Intervino el ministerio público.
—Protesto, señor presidente. El defensor no debe hacer afirmaciones ofensivas para el testigo.
El gordinflón estaba a punto de replicar, pero el presidente fue más rápido.
—Abogado, absténgase de hacer comentarios, si es tan amable. De momento, formule las preguntas. Las consideraciones las podrá hacer a la hora de su alegato.
—De acuerdo, señor presidente. En cualquier caso, ¿es correcto decir que durante la semana de vigilancia de Armenise no consiguieron ustedes descubrir ningún elemento que coincidiera con las denuncias?
—No, diría que no es correcto. Si unos padres denuncian un acoso a sus hijos por parte de alguien en las inmediaciones de una escuela primaria y yo compruebo que este alguien tiene por costumbre situarse delante de otra escuela primaria a la hora de la salida de los niños, pues bueno, esto para mí es un elemento de coincidencia. Después, naturalmente, si, en el transcurso de unas investigaciones encaminadas a encontrar elementos coincidentes con una denuncia, resulta que nos tropezamos, tal como ocurre algunas veces, con la comisión de un abuso sexual, procedemos a la detención in fraganti. Pero son dos cosas distintas.

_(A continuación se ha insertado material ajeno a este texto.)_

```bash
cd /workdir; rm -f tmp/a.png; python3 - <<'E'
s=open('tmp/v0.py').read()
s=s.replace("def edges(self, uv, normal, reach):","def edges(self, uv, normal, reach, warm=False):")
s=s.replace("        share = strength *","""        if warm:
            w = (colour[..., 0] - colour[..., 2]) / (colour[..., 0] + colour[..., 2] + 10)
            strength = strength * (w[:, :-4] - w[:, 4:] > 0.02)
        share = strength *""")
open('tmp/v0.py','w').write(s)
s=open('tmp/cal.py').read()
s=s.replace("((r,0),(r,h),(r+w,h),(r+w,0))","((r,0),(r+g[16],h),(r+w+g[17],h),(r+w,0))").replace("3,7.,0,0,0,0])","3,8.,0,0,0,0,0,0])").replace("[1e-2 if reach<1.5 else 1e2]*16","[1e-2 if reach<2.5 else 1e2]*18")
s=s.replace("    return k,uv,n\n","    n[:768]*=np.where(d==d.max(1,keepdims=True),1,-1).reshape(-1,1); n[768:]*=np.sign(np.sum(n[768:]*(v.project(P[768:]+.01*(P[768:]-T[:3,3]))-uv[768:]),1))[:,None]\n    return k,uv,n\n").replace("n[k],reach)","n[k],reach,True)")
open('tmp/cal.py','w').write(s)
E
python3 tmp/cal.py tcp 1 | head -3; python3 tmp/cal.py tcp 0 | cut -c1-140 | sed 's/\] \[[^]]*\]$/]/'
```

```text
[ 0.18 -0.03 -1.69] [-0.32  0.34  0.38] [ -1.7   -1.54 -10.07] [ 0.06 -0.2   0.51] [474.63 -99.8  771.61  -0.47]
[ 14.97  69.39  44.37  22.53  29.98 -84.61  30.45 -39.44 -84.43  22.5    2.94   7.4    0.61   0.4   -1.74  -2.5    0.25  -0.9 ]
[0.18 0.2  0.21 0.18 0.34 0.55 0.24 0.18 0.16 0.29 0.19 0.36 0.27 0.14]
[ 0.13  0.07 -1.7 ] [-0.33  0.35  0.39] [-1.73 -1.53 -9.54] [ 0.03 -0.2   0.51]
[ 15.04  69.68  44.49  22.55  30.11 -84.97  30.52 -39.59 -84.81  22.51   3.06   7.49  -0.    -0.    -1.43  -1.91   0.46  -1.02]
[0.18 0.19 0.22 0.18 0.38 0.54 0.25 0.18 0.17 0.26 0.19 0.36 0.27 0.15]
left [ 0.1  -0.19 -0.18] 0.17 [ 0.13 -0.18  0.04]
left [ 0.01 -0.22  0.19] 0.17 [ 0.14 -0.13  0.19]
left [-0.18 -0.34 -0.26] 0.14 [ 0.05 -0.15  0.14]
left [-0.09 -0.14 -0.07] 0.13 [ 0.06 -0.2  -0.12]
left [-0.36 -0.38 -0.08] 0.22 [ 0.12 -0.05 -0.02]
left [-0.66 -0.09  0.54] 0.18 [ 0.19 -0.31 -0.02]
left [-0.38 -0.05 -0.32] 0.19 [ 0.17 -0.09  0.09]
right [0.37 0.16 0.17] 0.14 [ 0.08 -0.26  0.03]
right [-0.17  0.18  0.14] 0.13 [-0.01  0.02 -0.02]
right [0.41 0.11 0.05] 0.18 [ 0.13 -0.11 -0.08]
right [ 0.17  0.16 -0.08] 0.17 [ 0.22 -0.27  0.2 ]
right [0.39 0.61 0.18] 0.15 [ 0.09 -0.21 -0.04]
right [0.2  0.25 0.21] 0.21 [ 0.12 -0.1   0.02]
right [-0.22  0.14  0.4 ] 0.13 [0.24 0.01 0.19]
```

El gordito todavía trató de discutir el hecho de que fueran opiniones personales, pero esta vez ni siquiera fue necesaria la intervención del ministerio público. El presidente, en un tono en modo alguno cordial, le preguntó si tenía otras preguntas acerca de los hechos, pues, en caso contrario, la repregunta se podía dar por finalizada. El otro farfulló todavía unas cuantas palabras inaudibles y se sentó. El ministerio público no tenía más preguntas para Tancredi y, por consiguiente, el presidente le dio las gracias y le dijo que se podía retirar.
—Vamos a tomar el café fuera de aquí —dijo Tancredi.
Así pues, abandonamos los juzgados y echamos a andar en dirección a las calles del barrio de la Libertà. Por el camino, le comenté los últimos acontecimientos y, en particular, la conversación telefónica con mi simpático compañero. Tancredi me escuchaba sin hacer comentarios, pero, cuando le dije que el otro me había amenazado, hizo una rápida mueca.
—¿Qué piensas hacer? —me preguntó mientras nos tomábamos el café en un bar de contrabandistas, putas, abogados y policías.
No me gustó que me hiciera aquella pregunta. Me pareció una manera de preguntarme si pensaba dejarlo correr.
Contesté que no tenía mucho que pensar. Si el otro acudía a la audiencia el día para el cual había sido citado, lo interrogaría y trataría de arrancarle algún elemento útil para mi cliente. Si no se presentaba, pediría que lo acompañaran los carabineros y, sí, sabía muy bien que se cabrearía muchísimo, pero no podría evitarlo.
—Pero tú todavía me puedes echar una pequeña mano.
—¿Puedo servirte de escolta cuando lleguen los sicarios de la n'drangheta3?
—Muy gracioso. Necesito más información acerca de este Macrì.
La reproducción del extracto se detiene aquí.